18 Mar 2024

In a recent decision, the Appellate Court addressed how inconsistent testimony and failure to seek timely medical care can affect the determination of whether a claimant can meet the burden of proof regarding whether an accident occurred.  

In Kimberly Masters v. The Illinois Workers’ Compensation Commission, et al., 2023 IL App (1st) 230984WC-U, the claimant alleged numerous bodily injuries resulting from a slip and fall while working for her employer. At arbitration, claimant testified that she began working for her employer as an airline pilot on April 25, 2005, and remained employed in that capacity until December 17, 2017. This role required her to conduct pre- and post-flight inspections of the aircraft. 

She further testified that on December 17, 2017, she conducted an aircraft inspection and, while walking around the aircraft, slipped and fell on de-icing fluid. Claimant initially testified that following this shift, she was off for the Christmas holiday; however, she admitted on cross-examination that she continued to work through December 19, 2017. She also failed to submit an injury report on the date of her alleged injury, as was required by her employer, and was not disciplined for same. She first sought medical treatment on January 5, 2018, and provided notice of the accident the same day. She was diagnosed with a nondisplaced fracture of the left patella, bursitis, and right medial epicondylitis.  
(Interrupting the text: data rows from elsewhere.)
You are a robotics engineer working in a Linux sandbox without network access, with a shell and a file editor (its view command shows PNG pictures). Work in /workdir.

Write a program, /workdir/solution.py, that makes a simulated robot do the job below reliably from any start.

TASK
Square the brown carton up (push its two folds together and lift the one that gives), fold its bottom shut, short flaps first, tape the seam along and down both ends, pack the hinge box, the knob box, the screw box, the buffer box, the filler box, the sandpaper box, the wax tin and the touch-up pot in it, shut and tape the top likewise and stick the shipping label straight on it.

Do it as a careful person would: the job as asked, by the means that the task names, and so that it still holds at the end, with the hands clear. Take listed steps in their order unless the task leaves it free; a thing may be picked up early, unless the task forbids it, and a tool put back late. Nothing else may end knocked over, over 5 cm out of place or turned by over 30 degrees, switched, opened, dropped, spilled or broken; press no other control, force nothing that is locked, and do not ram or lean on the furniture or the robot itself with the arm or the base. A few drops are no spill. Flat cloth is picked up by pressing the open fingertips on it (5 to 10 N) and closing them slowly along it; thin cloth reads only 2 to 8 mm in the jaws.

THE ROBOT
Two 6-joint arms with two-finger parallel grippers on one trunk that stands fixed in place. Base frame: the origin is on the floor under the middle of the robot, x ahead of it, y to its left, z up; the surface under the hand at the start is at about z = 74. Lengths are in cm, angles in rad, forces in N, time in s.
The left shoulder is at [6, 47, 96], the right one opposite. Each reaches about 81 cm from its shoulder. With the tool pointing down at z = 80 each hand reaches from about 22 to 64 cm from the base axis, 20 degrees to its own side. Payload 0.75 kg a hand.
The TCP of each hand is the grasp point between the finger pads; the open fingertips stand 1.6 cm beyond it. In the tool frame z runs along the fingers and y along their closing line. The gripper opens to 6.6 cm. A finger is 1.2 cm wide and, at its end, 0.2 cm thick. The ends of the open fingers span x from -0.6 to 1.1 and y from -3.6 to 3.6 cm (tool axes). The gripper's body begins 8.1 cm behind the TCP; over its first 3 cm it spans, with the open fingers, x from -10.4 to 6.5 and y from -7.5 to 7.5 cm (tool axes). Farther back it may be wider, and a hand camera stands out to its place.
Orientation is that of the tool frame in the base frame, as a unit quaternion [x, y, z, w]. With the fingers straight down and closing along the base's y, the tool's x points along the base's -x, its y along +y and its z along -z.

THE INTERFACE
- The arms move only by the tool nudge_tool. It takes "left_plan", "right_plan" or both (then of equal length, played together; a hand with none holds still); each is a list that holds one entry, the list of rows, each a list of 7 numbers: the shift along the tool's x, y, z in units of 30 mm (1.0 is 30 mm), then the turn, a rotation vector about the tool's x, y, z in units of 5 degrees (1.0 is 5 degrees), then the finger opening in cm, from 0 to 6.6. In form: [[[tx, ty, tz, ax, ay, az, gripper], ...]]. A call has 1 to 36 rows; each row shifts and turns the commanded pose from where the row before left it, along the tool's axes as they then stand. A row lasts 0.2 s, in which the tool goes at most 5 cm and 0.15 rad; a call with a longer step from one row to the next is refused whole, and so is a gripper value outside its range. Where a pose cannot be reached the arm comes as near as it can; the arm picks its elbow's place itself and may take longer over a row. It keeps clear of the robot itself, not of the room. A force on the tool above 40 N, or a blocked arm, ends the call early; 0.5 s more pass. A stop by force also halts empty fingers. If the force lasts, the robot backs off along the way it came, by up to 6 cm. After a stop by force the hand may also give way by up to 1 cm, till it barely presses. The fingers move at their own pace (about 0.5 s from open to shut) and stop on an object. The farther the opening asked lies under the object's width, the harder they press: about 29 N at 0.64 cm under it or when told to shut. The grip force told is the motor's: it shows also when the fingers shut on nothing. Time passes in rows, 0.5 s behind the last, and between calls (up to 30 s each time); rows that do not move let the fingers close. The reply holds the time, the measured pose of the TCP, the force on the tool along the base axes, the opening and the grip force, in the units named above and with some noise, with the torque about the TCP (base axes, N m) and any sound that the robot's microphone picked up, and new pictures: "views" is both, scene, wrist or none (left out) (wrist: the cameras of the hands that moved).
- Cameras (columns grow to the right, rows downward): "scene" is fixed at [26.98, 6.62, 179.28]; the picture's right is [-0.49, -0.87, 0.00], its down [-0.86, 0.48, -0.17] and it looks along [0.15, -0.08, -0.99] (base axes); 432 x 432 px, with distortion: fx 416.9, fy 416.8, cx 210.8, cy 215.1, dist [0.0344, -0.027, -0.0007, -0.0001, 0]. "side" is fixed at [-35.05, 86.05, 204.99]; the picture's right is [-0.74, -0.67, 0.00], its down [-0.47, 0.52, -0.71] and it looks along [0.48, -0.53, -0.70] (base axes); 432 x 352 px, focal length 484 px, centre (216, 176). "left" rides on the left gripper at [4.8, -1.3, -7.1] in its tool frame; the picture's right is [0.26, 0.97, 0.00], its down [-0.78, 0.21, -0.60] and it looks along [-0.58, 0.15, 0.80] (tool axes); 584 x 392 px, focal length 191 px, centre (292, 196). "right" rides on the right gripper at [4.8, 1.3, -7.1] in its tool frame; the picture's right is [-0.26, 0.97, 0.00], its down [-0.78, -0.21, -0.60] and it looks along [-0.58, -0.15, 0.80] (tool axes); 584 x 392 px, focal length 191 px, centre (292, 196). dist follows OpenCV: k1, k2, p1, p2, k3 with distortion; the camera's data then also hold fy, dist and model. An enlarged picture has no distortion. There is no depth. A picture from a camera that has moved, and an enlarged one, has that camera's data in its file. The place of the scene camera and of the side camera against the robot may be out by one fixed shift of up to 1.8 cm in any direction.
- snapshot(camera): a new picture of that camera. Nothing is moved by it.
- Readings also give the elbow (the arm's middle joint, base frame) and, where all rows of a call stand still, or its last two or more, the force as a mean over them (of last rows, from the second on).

At arbitration, the arbitrator found that the claimant sustained injuries arising from and in the course of her employment and that her condition was causally related to the accident. The Commission reversed that decision, finding that claimant failed to prove, by a preponderance of the evidence, that her injuries arose out of and in the course of her employment because her testimony regarding the alleged accident lacked credibility. The Circuit Court affirmed, and the matter was appealed to the Appellate Court, who upheld the judgment of the Circuit Court and the decision of the Commission. 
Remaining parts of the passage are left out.